How dangerous is the global shortage of semiconductor chips? Future
Updated 09:58, 07-Apr-2021
Djoomart Otorbaev
A semiconductor chip. /Getty

A semiconductor chip. /Getty

Editor's note: Djoomart Otorbaev is the former prime minister of the Kyrgyz Republic, a distinguished professor of the Belt and Road School of Beijing Normal University, and a member of Nizami Ganjavi International Center. This is the second piece of his series on global shortage of semiconductor chips. The article reflects the author's views, and not necessarily those of CGTN.

In a previous article I wrote that international corporations are faced with an unexpected problem – a shortage of semiconductor chips required to produce new models of cars, computers, televisions, home appliances, game consoles and mobile phones. As a result, chip makers are stepping up investment in their development.

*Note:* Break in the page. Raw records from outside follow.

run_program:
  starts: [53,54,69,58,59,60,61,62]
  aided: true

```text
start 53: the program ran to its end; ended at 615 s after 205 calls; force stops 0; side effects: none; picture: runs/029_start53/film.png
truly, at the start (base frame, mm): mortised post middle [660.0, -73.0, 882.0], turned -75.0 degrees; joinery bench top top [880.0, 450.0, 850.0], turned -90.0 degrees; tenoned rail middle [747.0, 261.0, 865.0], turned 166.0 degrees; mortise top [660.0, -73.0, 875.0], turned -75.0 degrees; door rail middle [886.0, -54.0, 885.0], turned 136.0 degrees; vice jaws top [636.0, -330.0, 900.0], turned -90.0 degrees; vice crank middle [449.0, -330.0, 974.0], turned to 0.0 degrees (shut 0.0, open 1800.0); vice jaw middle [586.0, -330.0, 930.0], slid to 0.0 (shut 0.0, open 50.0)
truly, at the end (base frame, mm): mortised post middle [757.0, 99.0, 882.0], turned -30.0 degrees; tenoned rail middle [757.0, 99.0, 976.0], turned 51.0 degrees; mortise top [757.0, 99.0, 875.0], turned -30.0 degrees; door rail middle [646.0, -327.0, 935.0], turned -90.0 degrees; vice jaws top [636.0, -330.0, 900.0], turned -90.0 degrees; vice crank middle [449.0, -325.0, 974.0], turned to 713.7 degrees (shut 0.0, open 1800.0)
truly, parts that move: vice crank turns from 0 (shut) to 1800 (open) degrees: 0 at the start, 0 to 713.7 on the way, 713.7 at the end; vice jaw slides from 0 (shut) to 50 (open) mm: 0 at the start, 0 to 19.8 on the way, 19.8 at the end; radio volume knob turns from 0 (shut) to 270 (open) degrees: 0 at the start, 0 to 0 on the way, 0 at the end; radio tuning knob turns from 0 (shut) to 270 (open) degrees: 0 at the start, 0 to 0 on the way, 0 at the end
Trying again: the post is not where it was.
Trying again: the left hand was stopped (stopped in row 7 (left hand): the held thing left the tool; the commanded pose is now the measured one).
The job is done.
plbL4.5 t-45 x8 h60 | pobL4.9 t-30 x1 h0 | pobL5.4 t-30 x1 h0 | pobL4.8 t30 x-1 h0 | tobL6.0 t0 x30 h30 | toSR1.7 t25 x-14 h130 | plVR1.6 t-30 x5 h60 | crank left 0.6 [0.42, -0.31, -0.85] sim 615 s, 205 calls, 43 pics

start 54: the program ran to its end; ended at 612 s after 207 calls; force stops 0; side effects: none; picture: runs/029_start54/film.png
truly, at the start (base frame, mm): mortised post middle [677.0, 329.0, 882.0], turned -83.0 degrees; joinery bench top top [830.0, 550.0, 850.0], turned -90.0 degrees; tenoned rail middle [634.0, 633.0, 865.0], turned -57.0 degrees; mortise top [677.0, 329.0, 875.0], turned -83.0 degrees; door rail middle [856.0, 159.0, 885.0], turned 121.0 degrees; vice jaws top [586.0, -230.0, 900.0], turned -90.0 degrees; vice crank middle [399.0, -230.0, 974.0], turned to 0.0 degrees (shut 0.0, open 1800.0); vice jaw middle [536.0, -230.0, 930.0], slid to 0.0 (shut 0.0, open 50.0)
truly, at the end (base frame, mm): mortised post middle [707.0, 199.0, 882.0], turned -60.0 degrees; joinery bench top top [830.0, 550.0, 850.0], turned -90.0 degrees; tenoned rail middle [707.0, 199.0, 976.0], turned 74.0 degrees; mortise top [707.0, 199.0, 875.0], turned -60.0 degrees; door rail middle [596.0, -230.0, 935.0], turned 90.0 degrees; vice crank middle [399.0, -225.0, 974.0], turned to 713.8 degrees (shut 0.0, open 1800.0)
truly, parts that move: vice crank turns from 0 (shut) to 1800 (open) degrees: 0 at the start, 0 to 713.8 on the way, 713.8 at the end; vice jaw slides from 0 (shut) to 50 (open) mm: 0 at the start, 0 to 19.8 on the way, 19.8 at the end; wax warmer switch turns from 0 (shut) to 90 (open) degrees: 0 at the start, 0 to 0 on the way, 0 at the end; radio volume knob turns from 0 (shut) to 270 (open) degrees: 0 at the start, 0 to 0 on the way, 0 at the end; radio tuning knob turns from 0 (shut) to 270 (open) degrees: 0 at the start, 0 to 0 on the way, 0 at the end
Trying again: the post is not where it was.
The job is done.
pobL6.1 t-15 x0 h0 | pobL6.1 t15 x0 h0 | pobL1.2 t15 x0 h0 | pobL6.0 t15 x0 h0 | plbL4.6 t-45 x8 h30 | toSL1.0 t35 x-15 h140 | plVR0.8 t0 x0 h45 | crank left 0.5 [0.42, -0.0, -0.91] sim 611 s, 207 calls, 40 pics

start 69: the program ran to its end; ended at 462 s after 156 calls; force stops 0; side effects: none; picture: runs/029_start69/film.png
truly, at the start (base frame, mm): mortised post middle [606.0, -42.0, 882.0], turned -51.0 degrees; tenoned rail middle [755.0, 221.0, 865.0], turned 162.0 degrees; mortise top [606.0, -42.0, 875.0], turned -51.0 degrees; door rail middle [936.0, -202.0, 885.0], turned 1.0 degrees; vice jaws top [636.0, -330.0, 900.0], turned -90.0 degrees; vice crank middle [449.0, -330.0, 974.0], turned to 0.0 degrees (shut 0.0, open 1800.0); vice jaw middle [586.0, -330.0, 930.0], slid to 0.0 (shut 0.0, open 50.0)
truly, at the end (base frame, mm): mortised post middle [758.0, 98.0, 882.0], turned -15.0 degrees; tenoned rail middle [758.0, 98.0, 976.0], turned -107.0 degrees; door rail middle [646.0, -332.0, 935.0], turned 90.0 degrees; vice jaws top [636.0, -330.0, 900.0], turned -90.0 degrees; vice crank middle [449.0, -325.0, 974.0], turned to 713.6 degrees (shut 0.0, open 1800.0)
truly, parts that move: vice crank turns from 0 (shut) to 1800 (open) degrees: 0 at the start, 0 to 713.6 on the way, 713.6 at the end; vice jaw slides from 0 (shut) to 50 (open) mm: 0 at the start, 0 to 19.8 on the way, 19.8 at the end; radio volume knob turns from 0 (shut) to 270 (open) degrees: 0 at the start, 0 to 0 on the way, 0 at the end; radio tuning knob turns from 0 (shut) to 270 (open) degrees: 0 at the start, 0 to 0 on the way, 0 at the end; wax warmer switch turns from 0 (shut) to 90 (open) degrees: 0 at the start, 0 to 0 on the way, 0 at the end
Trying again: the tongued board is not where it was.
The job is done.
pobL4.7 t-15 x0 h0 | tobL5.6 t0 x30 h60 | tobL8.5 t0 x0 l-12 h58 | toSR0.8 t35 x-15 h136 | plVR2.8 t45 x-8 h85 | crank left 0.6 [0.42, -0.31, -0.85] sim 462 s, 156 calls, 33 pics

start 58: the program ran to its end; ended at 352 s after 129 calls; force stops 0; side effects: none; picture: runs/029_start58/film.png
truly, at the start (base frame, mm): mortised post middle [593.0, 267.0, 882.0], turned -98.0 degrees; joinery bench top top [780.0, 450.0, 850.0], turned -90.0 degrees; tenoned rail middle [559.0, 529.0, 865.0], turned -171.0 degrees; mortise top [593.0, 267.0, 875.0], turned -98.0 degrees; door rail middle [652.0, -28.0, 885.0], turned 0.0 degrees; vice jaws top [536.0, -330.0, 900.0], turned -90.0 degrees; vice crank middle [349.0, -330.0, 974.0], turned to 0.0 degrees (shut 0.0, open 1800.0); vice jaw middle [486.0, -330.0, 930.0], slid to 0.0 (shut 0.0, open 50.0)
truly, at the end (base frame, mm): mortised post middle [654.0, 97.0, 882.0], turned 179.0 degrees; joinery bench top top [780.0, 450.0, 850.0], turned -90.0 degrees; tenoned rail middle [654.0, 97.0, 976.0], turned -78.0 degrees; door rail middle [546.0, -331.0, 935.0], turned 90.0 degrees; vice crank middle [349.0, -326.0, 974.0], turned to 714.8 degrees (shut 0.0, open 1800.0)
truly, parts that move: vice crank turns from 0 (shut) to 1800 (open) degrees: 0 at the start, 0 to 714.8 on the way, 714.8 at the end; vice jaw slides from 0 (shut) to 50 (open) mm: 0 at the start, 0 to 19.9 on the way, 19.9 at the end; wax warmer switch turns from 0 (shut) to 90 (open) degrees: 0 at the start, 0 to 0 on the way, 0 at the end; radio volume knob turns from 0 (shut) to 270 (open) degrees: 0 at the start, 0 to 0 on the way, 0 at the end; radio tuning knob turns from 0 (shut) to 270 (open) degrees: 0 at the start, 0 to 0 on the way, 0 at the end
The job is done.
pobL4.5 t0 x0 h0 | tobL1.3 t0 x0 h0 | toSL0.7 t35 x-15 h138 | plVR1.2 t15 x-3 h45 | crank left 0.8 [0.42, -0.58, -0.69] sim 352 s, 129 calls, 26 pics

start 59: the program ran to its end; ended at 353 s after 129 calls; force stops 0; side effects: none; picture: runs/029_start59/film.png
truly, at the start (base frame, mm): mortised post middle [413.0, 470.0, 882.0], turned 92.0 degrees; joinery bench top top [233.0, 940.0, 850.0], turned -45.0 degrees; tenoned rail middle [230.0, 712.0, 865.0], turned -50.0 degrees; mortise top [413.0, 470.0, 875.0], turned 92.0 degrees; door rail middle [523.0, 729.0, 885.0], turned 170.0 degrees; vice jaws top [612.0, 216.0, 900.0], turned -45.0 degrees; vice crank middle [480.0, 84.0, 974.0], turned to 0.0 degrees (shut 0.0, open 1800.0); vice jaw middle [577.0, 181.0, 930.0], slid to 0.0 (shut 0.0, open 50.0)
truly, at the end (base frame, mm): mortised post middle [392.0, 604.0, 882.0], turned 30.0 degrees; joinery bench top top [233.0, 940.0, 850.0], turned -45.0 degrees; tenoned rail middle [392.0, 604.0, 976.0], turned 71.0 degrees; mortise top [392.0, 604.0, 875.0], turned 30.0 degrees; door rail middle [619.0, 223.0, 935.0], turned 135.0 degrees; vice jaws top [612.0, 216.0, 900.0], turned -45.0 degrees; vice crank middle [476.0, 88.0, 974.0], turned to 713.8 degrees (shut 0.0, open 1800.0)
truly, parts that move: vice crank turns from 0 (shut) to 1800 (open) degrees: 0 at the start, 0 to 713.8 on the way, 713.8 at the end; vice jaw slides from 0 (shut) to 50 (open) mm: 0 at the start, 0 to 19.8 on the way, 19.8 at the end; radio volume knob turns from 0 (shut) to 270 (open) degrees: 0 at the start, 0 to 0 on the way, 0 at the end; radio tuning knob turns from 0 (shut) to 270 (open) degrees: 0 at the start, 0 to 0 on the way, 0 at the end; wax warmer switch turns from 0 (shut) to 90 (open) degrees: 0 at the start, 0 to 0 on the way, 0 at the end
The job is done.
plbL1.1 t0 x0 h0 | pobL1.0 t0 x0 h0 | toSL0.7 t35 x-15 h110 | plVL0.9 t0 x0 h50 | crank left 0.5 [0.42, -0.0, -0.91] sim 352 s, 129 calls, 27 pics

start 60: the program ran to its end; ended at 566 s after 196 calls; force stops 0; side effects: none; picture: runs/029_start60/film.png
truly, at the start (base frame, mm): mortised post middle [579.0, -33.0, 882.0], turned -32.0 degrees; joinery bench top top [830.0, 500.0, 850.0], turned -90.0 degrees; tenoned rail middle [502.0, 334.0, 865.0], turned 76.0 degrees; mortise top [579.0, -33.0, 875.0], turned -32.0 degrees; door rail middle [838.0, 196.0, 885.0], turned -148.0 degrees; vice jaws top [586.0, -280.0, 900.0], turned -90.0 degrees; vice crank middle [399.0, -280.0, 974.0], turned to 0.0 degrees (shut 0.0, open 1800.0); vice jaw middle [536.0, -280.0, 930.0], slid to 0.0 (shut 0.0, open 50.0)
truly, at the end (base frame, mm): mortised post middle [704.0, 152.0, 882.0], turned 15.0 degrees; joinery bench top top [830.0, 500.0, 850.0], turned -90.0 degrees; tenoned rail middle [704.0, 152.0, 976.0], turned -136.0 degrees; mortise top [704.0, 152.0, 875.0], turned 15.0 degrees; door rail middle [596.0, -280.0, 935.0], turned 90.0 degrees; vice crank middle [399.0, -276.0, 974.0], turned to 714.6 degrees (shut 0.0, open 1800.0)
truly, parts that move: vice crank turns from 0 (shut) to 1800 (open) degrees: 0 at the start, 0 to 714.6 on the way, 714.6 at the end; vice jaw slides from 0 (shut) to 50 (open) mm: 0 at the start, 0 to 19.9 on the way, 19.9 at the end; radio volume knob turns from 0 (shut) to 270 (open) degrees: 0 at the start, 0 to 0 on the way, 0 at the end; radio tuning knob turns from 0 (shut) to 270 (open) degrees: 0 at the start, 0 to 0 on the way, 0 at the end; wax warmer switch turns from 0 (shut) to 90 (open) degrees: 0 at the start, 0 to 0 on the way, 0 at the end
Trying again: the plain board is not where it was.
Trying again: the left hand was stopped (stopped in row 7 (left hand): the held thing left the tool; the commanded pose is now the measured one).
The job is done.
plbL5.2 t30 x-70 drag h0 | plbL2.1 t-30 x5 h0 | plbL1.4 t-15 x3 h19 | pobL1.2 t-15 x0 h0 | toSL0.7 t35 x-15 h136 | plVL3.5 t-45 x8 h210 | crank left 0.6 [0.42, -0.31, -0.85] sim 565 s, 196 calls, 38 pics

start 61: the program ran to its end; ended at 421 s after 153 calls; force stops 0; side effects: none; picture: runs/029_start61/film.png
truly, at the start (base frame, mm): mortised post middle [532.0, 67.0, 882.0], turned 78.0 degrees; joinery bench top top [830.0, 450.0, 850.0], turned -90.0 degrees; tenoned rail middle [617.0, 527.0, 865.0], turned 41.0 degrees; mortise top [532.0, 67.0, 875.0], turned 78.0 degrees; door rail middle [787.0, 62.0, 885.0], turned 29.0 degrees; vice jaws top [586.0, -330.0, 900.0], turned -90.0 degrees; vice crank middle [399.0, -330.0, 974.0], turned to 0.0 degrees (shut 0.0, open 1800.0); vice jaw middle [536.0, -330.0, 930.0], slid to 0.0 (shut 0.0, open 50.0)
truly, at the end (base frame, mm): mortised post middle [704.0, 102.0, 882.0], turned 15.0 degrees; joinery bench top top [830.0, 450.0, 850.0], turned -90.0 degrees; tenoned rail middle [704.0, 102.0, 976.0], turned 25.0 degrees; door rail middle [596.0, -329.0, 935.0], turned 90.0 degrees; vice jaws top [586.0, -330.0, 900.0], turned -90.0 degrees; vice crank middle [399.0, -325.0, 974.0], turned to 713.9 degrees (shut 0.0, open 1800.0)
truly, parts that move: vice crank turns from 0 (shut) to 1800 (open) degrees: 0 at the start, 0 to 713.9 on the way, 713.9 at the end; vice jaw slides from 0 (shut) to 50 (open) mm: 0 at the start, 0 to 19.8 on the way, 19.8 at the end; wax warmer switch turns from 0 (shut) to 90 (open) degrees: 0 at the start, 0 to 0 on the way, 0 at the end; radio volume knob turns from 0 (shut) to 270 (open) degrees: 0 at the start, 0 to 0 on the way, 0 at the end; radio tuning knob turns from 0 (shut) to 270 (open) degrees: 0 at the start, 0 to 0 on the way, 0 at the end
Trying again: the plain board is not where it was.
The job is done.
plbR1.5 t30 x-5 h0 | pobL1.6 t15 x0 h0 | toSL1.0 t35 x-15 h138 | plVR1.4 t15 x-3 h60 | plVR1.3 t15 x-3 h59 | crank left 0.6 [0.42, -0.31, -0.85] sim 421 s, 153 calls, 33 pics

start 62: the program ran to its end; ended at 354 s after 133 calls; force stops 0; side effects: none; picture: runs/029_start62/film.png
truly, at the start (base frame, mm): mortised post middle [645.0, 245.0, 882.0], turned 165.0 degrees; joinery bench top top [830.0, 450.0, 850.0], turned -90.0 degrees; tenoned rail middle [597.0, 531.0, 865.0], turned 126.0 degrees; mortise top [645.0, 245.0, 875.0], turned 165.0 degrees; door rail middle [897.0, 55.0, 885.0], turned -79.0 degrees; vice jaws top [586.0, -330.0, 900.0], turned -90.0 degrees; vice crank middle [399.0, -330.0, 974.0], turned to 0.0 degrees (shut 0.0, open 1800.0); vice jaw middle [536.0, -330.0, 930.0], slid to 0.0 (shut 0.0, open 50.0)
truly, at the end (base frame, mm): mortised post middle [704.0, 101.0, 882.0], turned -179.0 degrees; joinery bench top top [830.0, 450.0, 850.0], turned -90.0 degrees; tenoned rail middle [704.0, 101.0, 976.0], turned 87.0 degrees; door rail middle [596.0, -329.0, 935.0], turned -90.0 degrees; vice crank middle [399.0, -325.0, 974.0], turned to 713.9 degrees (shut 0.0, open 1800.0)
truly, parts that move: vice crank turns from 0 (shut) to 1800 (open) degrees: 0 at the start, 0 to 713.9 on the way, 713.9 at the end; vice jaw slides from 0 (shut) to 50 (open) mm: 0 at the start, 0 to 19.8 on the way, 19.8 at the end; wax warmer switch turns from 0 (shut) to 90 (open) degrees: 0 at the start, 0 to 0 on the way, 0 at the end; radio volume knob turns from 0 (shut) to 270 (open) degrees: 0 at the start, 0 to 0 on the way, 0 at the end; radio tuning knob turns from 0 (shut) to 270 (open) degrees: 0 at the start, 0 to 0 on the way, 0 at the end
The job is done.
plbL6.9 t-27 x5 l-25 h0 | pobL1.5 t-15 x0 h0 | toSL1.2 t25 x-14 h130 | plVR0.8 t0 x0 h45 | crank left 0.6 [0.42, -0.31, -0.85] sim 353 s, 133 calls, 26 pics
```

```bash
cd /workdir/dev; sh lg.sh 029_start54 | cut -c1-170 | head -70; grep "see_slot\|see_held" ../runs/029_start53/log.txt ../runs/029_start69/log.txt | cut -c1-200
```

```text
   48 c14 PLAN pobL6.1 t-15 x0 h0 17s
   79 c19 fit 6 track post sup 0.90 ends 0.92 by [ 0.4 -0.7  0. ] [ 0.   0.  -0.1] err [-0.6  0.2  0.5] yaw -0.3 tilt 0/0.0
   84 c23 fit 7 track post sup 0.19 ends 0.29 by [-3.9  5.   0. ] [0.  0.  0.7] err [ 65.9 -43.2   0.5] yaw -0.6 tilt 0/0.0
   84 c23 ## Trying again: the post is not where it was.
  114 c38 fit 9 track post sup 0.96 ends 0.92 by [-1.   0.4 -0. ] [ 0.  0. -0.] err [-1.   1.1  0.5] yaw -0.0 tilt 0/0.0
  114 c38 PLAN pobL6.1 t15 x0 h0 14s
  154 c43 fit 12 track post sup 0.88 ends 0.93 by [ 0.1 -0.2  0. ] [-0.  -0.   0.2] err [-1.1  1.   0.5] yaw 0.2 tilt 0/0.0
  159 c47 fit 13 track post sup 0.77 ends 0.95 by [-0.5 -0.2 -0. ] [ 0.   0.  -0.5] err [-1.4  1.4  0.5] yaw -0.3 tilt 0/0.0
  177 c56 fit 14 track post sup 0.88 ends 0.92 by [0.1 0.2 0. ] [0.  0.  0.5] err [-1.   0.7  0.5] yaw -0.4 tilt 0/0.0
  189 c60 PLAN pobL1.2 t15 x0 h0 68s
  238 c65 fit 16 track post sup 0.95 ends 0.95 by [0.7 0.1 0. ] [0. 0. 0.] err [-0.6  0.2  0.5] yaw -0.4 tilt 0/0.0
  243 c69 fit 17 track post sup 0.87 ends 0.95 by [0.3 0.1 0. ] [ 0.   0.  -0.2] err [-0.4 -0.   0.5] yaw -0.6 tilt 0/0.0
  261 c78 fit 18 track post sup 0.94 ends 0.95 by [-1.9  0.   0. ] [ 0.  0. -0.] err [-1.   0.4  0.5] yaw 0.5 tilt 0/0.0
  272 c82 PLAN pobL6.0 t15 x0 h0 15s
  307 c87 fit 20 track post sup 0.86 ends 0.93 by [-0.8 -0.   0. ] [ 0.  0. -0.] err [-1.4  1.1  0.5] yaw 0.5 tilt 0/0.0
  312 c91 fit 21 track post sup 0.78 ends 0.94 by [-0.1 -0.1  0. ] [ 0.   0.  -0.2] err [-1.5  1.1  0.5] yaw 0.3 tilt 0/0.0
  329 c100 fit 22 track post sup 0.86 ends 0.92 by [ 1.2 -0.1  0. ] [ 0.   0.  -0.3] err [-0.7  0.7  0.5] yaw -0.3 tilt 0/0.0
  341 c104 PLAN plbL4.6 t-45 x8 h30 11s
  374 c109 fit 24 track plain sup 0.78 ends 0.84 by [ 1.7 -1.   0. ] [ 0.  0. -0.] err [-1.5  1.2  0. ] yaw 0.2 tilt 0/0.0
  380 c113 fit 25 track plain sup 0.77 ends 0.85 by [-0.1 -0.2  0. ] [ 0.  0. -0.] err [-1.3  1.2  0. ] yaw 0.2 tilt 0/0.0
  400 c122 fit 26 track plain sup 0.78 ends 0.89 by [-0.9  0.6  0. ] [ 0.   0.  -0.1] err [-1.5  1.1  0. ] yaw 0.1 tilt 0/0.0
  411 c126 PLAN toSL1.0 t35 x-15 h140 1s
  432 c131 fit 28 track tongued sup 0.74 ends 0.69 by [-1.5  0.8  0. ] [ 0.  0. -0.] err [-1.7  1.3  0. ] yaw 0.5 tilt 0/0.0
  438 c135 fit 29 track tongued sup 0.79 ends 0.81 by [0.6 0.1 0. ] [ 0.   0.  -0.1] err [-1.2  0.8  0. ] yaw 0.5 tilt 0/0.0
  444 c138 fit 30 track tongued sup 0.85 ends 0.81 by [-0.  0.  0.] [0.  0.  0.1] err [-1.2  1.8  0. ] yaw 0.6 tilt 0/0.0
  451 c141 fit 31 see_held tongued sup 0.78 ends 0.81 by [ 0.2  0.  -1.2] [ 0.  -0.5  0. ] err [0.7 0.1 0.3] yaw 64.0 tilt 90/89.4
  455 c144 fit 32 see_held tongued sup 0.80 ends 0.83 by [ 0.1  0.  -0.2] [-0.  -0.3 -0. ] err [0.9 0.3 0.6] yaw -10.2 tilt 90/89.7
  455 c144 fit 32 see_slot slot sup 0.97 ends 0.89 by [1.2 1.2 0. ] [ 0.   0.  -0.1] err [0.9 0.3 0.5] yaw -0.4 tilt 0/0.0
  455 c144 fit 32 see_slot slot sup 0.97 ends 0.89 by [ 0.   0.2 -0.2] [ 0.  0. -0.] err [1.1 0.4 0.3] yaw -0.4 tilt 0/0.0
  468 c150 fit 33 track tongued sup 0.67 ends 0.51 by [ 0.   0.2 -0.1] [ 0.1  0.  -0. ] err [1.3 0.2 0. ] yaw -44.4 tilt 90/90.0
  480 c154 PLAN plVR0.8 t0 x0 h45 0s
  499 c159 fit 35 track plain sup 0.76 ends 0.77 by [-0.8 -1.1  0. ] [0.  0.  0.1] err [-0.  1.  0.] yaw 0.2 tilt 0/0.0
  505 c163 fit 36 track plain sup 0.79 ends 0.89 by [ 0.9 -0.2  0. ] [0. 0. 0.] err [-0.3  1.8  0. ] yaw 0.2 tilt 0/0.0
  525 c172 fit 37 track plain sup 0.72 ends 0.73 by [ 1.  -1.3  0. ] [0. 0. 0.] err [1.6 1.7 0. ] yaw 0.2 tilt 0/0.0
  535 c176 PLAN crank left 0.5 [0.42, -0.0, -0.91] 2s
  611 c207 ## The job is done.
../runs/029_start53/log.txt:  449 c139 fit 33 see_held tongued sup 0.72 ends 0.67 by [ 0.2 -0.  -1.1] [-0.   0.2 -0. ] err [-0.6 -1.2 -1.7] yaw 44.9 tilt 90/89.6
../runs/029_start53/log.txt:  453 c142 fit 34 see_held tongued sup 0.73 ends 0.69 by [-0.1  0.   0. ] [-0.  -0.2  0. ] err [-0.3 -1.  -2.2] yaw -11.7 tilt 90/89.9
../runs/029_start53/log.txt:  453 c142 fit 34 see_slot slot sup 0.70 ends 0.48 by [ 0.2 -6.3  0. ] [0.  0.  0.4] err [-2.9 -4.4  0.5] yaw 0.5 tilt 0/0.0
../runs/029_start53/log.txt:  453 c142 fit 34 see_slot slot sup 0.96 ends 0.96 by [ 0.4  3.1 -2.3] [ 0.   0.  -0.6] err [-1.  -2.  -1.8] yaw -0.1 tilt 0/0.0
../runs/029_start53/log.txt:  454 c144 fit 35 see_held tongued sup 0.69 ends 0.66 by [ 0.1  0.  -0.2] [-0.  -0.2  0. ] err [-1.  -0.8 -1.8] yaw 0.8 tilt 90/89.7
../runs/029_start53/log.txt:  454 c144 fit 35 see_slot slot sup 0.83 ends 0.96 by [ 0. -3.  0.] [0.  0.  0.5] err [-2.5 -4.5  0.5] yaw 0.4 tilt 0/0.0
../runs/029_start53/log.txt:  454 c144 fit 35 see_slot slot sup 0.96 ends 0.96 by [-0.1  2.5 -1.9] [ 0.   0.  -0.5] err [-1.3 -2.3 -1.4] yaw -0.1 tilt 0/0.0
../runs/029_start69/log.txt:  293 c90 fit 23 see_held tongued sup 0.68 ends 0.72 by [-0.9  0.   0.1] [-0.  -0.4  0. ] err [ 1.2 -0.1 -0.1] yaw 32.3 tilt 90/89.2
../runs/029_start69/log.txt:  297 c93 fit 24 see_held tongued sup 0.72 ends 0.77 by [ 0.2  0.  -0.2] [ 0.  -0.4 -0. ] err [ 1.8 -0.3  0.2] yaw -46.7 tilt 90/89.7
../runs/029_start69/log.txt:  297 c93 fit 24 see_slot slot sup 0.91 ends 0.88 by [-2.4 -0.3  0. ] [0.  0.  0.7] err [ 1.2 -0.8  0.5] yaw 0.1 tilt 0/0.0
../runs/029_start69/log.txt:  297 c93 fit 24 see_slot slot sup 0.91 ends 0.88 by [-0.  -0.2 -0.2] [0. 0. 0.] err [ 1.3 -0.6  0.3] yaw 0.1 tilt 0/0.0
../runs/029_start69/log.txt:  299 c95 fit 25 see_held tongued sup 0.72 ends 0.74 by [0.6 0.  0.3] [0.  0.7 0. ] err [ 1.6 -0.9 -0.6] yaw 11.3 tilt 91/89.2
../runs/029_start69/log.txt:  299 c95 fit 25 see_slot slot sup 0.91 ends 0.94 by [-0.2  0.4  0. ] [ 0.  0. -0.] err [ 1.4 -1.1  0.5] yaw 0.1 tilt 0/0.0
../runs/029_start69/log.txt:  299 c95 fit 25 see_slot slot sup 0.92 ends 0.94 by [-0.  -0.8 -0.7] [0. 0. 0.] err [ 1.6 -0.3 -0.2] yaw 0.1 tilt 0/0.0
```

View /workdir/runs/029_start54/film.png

On April 1, Taiwan Semiconductor Manufacturing Co. Ltd. (TSMC) revealed a plan to invest $100 billion over the next three years to increase production capacity at its factories. The announcement came just days after Intel announced a $20 billion investment plan to expand its capability.

The shortage has shocked the entire supply chain – consumers are running out of chips, chip-makers are running out of hardware and hardware makers are running out of raw materials. Under normal circumstances, restarting chip production can take up to two years. Among the reasons why it is difficult to cover the lack of chips quickly are the following:

– The pandemic's response is increasing the costs associated with logistics and ensuring a safe work environment for employees;

– Excessive capacity utilization limits the potential for rapid volume increases. At present, in a few segments of this industry, free capacities are almost exhausted;

– Trade tensions between China and the U.S. led to restrictions on the supply of equipment and materials;

– The rise in production costs for new generations of chips leads to tougher competition. As a result, more and more companies are dropping out of the contest.

According to the latest forecast by J.P. Morgan, it will take a minimum of three to four quarters for supply to catch up with demand and then another quarter or two to restore customer inventory and distribution channels to their normal levels.

A CPU chip in the motherboard's socket. /Getty

A CPU chip in the motherboard's socket. /Getty

As for the market size, according to forecasts by Infineon Technologies, in the next two years, the global semiconductor market will grow by at least 11 percent per year to $490 and $550 billion in 2021 and 2022, respectively. The market will be controlled by a limited number of powerful players that have formed over the decades. Their products' demand will grow, which means that the industry's multi-billion-dollar investments will continue to pay off.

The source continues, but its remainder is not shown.